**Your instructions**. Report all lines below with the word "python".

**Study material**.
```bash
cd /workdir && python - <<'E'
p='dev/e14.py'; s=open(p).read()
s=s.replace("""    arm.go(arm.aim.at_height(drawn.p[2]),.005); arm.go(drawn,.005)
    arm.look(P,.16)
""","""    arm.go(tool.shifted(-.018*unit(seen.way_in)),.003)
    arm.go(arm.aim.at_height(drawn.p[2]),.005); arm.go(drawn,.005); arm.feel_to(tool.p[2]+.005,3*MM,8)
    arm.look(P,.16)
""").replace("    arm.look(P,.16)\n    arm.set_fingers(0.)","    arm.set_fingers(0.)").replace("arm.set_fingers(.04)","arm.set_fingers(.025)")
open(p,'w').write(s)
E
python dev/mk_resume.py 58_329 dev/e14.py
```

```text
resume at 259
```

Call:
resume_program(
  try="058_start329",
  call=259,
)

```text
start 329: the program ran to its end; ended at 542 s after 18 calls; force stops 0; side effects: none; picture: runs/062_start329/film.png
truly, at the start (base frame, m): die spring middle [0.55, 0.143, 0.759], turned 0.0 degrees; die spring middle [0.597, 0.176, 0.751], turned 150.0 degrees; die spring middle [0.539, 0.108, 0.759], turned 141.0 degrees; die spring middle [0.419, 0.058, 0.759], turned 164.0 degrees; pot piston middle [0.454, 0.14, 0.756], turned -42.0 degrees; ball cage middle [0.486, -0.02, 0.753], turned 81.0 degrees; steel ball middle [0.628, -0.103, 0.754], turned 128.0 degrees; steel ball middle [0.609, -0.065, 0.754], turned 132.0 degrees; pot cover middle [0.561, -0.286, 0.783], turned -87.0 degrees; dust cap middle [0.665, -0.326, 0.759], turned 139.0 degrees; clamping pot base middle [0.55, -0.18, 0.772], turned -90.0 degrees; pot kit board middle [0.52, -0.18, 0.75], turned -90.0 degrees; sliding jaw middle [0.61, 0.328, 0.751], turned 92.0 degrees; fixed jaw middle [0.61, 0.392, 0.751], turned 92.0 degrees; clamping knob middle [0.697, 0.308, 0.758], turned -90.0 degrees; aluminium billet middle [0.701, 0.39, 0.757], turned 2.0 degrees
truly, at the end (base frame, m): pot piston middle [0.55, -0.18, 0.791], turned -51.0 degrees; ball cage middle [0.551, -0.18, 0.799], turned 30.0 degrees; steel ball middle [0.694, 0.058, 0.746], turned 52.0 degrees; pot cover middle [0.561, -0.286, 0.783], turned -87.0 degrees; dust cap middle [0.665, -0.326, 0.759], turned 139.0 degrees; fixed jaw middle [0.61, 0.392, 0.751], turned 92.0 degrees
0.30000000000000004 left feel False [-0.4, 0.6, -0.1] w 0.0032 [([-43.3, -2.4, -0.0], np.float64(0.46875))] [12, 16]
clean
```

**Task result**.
cd /workdir && python - <<'E'
python dev/mk_resume.py 58_329 dev/e14.py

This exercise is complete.